Peptech announces profit upgrade, denies merger rumours

By Ruth Beran
Friday, 06 May, 2005

Despite a strong cash position of AUD$44.8 million, boosted by an interim net profit after tax of $23.9 million for the half-year ended 31 March 2005, Sydney biotech Peptech (ASX:PTD) has said it is "not actively participating in the M&A space" at the moment, and denied renewed speculation of a merger with Melbourne's Amrad (ASX:AMD).

"There are no merger discussions going on between Amrad and Peptech," said Peptech chairman Mel Bridges. "At the moment we're not actively participating in the M&A space, however as part of our growth strategy we are looking at M&A."

Peptech today upgraded its forecast for full year net profit after tax by 18 per cent from a range of AUD$18 - $21 million to a range of $22 - $24 million for the year ending 30 September 2005.

The profit guidance upgrade was deemed necessary after Peptech reviewed its revenue streams and programs and considered substantial costs savings stemming from the company's move from North Ryde to Macquarie Park in Sydney.

The newly leased premises have resulted in the company being able to internalise activities including antibody production and external and regulatory consultancy that it had previously expected to outsource, according to Bridges.

"We've also seen an increase in anti-inflammatory (TNF) drug sales and animal health products are selling better than expected," said Bridges.

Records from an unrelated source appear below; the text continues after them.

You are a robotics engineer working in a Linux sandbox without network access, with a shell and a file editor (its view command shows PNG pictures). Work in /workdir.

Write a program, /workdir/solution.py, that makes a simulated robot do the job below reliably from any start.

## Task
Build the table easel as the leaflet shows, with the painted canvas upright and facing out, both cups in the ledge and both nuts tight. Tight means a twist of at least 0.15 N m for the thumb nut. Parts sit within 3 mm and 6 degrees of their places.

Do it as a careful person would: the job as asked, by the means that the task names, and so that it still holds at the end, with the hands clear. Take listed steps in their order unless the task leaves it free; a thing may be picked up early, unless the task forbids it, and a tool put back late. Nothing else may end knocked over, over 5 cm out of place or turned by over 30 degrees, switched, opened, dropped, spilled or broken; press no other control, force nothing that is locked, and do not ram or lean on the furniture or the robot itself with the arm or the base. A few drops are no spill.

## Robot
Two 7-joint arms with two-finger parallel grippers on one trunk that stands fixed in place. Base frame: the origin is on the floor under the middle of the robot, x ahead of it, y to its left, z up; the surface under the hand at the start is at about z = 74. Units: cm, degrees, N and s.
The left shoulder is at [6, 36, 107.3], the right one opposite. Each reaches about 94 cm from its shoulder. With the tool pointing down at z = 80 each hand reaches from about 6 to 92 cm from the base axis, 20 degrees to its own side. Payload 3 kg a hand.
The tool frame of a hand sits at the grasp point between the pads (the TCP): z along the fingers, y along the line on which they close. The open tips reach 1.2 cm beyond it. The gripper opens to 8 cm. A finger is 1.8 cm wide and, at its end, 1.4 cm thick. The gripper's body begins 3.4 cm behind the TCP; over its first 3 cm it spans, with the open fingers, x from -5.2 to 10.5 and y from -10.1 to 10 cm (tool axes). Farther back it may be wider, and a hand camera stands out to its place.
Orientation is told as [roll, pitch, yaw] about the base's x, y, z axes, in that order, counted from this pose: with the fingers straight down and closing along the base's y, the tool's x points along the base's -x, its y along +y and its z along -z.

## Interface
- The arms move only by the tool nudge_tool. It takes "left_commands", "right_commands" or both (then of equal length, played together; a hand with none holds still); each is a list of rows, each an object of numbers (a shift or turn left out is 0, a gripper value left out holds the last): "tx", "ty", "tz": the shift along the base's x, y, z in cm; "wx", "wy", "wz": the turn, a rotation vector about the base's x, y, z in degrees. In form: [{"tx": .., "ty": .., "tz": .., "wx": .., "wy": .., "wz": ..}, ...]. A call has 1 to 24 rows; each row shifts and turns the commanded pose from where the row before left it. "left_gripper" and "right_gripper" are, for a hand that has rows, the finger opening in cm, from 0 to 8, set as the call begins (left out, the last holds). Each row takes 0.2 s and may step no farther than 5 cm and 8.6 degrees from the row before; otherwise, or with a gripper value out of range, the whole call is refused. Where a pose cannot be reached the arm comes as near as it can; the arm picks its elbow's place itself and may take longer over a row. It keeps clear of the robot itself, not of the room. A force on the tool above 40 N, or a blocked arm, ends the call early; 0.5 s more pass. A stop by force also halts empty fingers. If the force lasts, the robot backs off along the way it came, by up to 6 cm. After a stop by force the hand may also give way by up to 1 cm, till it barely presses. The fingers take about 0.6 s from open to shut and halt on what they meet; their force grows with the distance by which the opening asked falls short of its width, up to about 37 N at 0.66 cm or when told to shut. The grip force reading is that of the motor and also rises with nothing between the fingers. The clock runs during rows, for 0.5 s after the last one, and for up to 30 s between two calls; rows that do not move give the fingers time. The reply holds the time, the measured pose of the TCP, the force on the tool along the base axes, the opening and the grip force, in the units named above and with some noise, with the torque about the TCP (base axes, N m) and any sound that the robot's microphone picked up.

Peptech's settlement of its royalty dispute with Johnson & Johnson subsidiary Centocor over royalties from patents on Centocor's anti-TNF drug Remicade was included in its total revenues of $39.9 million for the half-year. This compared with $45.5 million in the previous corresponding period.

Royalties arising from the Centocor settlement boosted revenue from royalties in the period, up substantially from $0.7 million in 2004 to $32.9 million for this half-year.

Sales and licensing income was down for the period from $44 million in 2004 to $5.3 million in 2005. This was due to a one-off payment from the Abbott dispute settlement in the 2004 period, causing "somewhat of an aberration in last year's results" said Bridges.

"The licensing agreements to Remicade and Humira are both doing pretty well," said Bridges. "We've also been encouraged by two TNF drugs in development in house and we want to develop long term revenue from the TNF franchise."

Animal health sales increased by 136 per cent from $0.3 million in 2004 to $0.7 million in the 2005 period. This result reflected improved sales of the equine product Ovuplant and the first sales of the reversible male dog contraceptive Suprelorin.

"The next major focus is to get Superloin registered in the northern hemisphere," said Bridges, "within two to three years."